Application Gateway comes up in almost every enterprise design conversation eventually — usually when a team needs Layer 7 routing, WAF protection, or a path to expose internal services through Private Link. The gotchas in this space are significant enough that I keep coming back to them.

WAF vs Standard SKU

I default to WAF_v2 even when WAF isn't a stated requirement. The cost delta between Standard_v2 and WAF_v2 is small relative to later migration pain if threats or compliance requirements change. WAF starts in Detection mode, which logs but doesn't block — I use that during rollout to understand what rules would fire before switching to Prevention.

The two modes:

  • Detection: Logs rule matches, takes no action. Use during initial deployment to baseline false positives.
  • Prevention: Logs and blocks. Once you've reviewed Detection logs for 1-2 weeks and tuned exclusions, flip to this.
resource "azurerm_application_gateway" "main" {
name = "appgw-${var.workload}-${var.environment}"
resource_group_name = azurerm_resource_group.main.name
location = azurerm_resource_group.main.location

sku {
name = "WAF_v2"
tier = "WAF_v2"
capacity = 2
}

waf_configuration {
enabled = true
firewall_mode = "Prevention" # Start with Detection, flip when ready
rule_set_type = "OWASP"
rule_set_version = "3.2"
}

# ... gateway_ip_configuration, frontend_port, frontend_ip_configuration, etc.
}

NSG requirements for the App GW subnet

This is the one that catches people most often. App Gateway v2 requires specific inbound NSG rules on its subnet — without them the gateway fails health checks and backends appear unhealthy.

Required inbound rules:

PrioritySourceSource PortDestinationDestination PortAction
100GatewayManagerAnyAny65200-65535Allow
110AzureLoadBalancerAnyAnyAnyAllow
120Internet (or specific CIDR)AnyAny80, 443Allow

The 65200-65535 range is the App Gateway infrastructure communication port range. Blocking it causes the gateway to appear healthy in the portal but backends to show as "Unknown" or "Unhealthy."
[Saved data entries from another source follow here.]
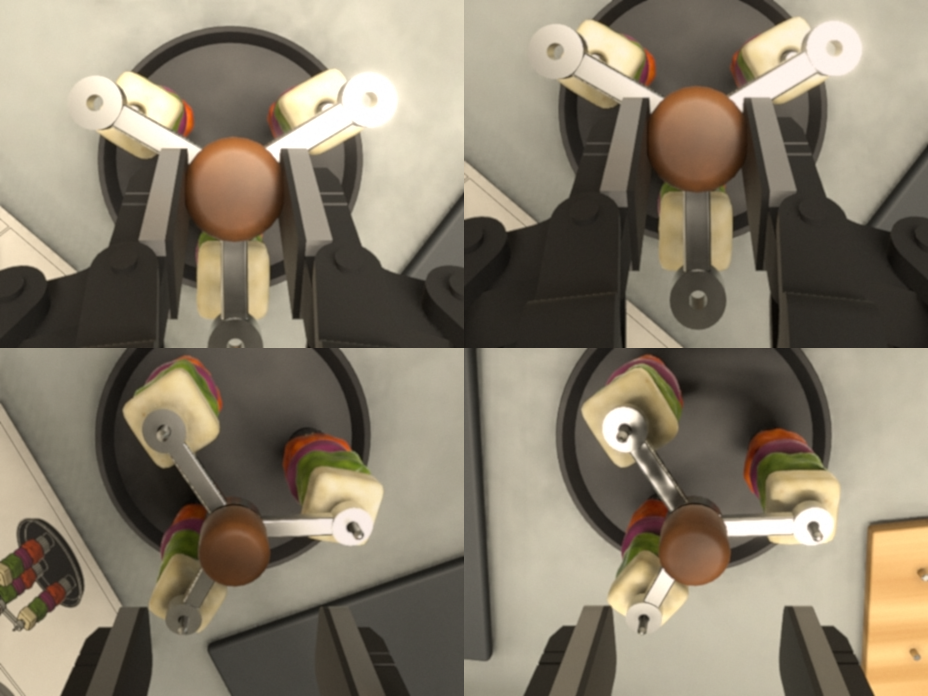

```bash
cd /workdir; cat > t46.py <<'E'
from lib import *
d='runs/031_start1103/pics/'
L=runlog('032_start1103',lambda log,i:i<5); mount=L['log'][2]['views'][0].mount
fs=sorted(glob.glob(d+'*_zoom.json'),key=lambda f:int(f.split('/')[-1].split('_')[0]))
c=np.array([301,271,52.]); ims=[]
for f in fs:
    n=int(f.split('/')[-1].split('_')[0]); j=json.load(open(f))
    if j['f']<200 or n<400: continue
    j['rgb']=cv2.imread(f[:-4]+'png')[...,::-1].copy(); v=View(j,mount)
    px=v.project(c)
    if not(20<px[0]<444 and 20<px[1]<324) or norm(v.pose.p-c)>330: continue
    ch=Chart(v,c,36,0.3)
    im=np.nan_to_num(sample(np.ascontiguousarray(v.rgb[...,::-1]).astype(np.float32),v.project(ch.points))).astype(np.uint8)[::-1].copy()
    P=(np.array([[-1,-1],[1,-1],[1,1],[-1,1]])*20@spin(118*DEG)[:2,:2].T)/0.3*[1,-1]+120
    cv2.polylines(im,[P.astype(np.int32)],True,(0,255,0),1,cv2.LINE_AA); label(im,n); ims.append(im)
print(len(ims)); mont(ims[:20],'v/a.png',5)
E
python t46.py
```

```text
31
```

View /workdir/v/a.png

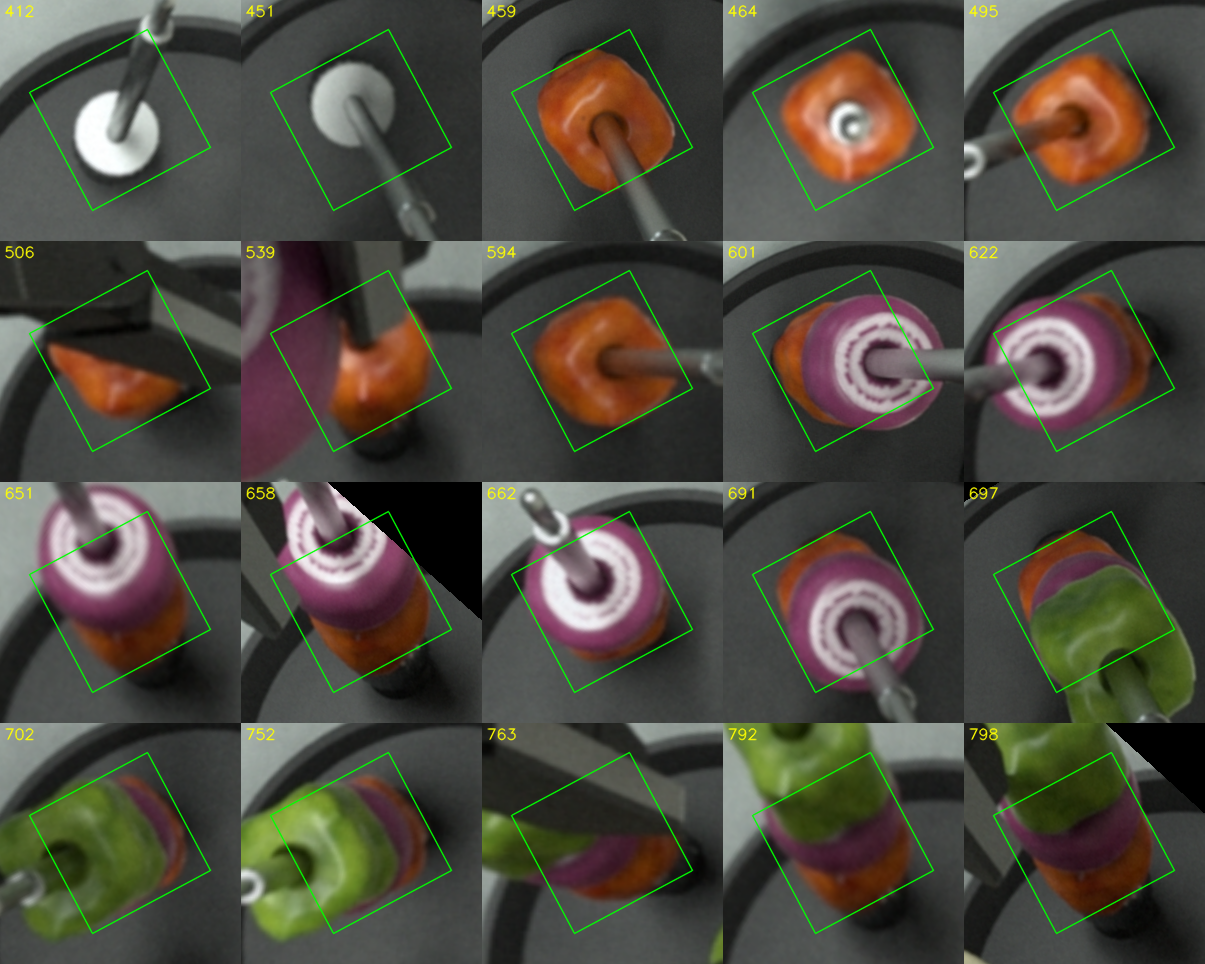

resource "azurerm_network_security_group" "appgw" {
name = "nsg-appgw-${var.environment}"
location = azurerm_resource_group.main.location
resource_group_name = azurerm_resource_group.main.name

security_rule {
name = "AllowGatewayManager"
priority = 100
direction = "Inbound"
access = "Allow"
protocol = "*"
source_port_range = "*"
destination_port_range = "65200-65535"
source_address_prefix = "GatewayManager"
destination_address_prefix = "*"
}

security_rule {
name = "AllowAzureLoadBalancer"
priority = 110
direction = "Inbound"
access = "Allow"
protocol = "*"
source_port_range = "*"
destination_port_range = "*"
source_address_prefix = "AzureLoadBalancer"
destination_address_prefix = "*"
}

security_rule {
name = "AllowHTTPSInbound"
priority = 120
direction = "Inbound"
access = "Allow"
protocol = "Tcp"
source_port_range = "*"
destination_port_ranges = ["80", "443"]
source_address_prefix = "Internet"
destination_address_prefix = "*"
}
}

This is the one that generates the most confusion: you cannot use Private Link with a private-only Application Gateway.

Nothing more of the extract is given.